Radioisotope Methods Improve Reliability of Opakapaka Age Determination

Using radioisotope methods, researchers in the Center's Fishery Biology and Stock Assessment Division are making key advances in determining the ages and lifespan of a valuable Hawaiian bottomfish. Reliable estimates of age and longevity for opakapaka (Pristipomoides filamentosus) are needed for stock assessments of this species in the Hawaiian Archipelago.

Opakapaka (Pristipomoides filamentosus).
Opakapaka (Pristipomoides filamentosus).

Previously, information on opakapaka ages was gleaned from analysis of growth zones on the fish's otoliths. Because opakapaka ololiths lack well developed annual growth zones, daily growth increments have been used. In an important early paper, Ralston and Miyamoto (Fishery Bulletin, Vol. 81, No. 3, 1983) used daily growth increments to develop a length-at-age growth curve, and then used this model to estimate ages of larger fish by extrapolation. However, the validity of age projections for the largest and oldest adult fish has remained in question. Of the specimens they studied, Ralston and Miyamoto estimated the oldest to be about 17 yrs. Other age and growth studies across the geographical range of opakapaka confirm the difficulty of age interpretation and report a wide range of maximum ages - from 5 to 30 years. More reliable estimates of age for the largest fish, and for opakapaka longevity, are a research priority.

Age estimates of young opakapaka using otoliths have been validated by captive rearing, tag and recapture, length frequency analysis, and daily growth increments, but application of these methods is limited to the earliest ages and to cases where changes in fish length or otolith growth can be directly observed.

To determine ages of adult opakapaka, PIFSC researchers have recently applied a pair of different radioisotope approaches to the fish otoliths. The first method, lead-radium dating, has been used successfully for nearly 30 species of fish by other investigators and is based on a known radioisotope decay series. It can be used to determine ages for fish ranging from a few years to about 100 years.
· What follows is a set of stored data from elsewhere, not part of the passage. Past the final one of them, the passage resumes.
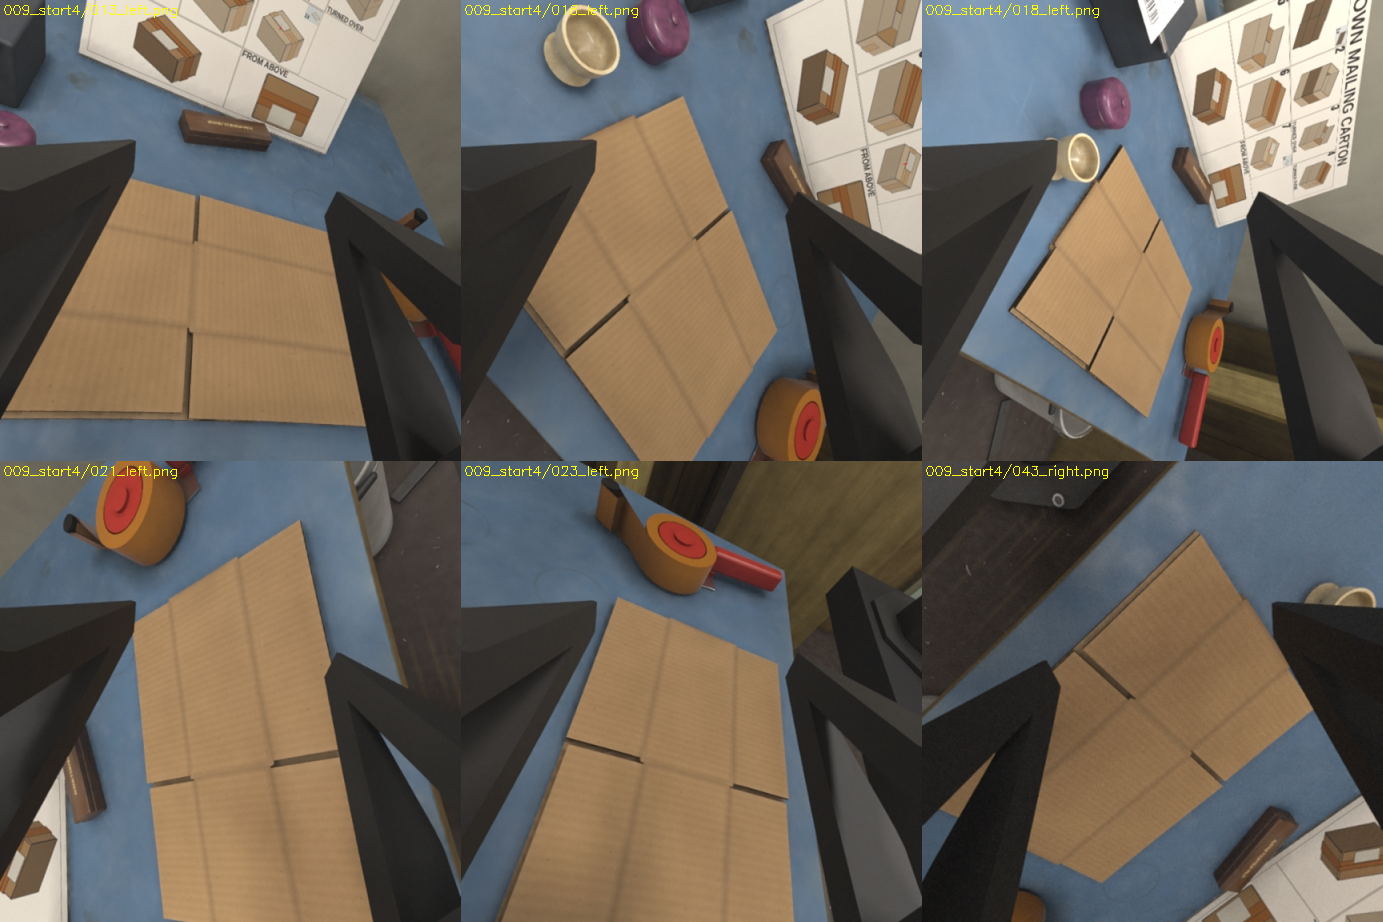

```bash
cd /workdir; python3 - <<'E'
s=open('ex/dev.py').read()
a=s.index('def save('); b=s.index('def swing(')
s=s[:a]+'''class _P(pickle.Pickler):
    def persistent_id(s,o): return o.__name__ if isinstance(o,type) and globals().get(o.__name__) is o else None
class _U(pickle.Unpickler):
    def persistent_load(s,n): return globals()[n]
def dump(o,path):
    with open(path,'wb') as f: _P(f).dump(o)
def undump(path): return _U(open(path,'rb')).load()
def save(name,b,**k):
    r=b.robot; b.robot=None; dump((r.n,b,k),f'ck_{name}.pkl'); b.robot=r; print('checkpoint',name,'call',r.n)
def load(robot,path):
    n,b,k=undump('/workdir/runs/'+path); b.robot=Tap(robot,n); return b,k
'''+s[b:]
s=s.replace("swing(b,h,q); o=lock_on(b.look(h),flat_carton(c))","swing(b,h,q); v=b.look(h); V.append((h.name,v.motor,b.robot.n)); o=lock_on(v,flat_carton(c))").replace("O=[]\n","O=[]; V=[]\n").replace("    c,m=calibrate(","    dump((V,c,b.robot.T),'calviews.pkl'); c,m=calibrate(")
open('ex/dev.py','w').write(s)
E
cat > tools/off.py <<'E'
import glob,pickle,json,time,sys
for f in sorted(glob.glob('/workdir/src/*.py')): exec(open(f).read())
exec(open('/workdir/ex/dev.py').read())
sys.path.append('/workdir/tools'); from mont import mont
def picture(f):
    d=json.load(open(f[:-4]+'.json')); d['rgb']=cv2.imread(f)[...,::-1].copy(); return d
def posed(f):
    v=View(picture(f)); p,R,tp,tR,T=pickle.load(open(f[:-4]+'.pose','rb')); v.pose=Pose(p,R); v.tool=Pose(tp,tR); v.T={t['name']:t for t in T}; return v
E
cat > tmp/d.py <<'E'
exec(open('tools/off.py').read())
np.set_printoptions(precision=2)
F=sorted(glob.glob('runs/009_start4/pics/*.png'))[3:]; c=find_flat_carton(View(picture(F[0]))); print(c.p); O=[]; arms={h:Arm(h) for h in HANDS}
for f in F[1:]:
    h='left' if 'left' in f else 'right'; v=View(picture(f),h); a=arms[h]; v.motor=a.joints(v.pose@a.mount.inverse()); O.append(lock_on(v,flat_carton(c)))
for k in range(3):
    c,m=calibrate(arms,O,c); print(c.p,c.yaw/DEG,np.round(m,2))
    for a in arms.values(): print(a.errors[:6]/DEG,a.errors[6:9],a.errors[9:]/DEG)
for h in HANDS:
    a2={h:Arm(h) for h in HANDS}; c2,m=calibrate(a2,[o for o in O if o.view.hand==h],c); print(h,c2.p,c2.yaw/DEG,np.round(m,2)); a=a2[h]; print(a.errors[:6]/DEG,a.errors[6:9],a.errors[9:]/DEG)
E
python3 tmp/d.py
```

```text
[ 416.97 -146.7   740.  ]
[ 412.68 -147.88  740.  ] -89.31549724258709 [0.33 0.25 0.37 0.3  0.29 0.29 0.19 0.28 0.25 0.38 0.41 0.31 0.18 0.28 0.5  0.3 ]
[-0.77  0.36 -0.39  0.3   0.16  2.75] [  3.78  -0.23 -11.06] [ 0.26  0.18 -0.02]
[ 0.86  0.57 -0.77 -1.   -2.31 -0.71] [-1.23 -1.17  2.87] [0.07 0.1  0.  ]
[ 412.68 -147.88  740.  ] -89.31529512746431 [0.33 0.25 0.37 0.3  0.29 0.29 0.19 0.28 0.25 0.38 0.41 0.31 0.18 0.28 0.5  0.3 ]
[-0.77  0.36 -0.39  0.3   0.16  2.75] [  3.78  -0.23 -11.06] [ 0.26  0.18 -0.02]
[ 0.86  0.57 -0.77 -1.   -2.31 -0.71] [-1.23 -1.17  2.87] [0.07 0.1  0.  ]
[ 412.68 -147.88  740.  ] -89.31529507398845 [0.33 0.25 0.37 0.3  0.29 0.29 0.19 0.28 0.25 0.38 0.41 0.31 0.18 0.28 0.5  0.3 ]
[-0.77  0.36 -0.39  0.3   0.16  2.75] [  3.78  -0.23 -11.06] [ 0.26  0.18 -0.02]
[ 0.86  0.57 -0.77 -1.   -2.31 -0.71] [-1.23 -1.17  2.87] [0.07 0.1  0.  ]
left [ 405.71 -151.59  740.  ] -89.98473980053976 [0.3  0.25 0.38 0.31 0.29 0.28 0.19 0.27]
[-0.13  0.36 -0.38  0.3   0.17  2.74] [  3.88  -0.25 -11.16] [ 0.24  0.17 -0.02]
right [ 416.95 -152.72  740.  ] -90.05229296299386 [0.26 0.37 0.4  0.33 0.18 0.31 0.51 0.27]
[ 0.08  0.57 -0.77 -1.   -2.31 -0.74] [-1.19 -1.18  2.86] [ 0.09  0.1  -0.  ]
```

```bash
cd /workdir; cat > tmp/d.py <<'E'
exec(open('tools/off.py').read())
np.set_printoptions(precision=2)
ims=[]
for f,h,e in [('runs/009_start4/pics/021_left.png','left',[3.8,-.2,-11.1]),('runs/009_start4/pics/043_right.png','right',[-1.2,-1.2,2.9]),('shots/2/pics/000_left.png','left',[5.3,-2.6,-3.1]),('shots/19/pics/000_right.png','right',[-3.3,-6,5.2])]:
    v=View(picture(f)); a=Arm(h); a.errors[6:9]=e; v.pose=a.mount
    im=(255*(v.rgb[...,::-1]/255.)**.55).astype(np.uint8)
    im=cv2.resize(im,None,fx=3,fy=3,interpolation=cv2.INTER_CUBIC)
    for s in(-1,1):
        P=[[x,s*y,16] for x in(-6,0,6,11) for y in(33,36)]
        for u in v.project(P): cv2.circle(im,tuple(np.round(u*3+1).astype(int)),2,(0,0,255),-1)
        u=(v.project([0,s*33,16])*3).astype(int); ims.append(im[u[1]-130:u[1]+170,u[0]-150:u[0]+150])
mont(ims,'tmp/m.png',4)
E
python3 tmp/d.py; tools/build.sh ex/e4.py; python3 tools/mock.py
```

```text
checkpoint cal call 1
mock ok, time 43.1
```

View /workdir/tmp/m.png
The second method, bomb radiocarbon dating, is based on a time-specific event marker. It can be used to age fish born during the 1950s and 1960s, when atmospheric testing of thermonuclear devices was conducted, and therefore is currently effective only for fish up to about 53 years old. However, bomb radiocarbon dating allows ageing of individual fish with high precision (± 1 to 2 years). Lead-radium dating, on the other hand, can be used for fish of any age but detection limits require the pooling of otoliths from many fish to attain measureable lead-radium levels. A group of fish of similar size is used, and the result is an estimate of average age for the group. Where both methods are feasible, using both can provide the most information in an exploratory study.

Recent application of these methods to opakapaka produced the following results:

Method Fish length (FL, cm) Estimated age (yrs)
Lead-radium dating 70-75 >34.4
  ~60 >18.2
  ~66 >31.4
Bomb radiocarbon dating 50.7-76.8 7-43

Together with other reliable age determinations from the Hawaiian Archipelago (graph below), the radiometric dating results will be used to develop an accurate age and growth model that can be applied to strengthen stock assessments.


Recent age determinations for Hawaiian Archipelago opakapaka using lead-radium dating and bomb 
            radiocarbon dating of otoliths significantly augment earlier results based on other methods. Horizontal 
            lines around data points for radiometric age measures represent levels of uncertainty. In addition to 
            individual points for the various methods, plots of von Bertalanffy growth curves are shown based on the 
            early work of Ralston and Miyamoto and an unpublished tag-recapture study by PIFSC scientist Don 
            Kobayashi.
Recent age determinations for Hawaiian Archipelago opakapaka using lead-radium dating and bomb radiocarbon dating of otoliths significantly augment earlier results based on other methods. Horizontal lines around data points for radiometric age measures represent levels of uncertainty. In addition to individual points for the various methods, plots of von Bertalanffy growth curves are shown based on the early work of Ralston and Miyamoto and an unpublished tag-recapture study by PIFSC scientist Don Kobayashi.

The opakapaka ageing research is continuing with the processing of additional lead-radium and bomb radiocarbon samples. A formal report will be prepared and results will be published in a peer-reviewed journal. Following the opakapaka study, both lead-radium and bomb radiocarbon dating will be applied to two other bottomfish species, ehu and hapu'upu'u.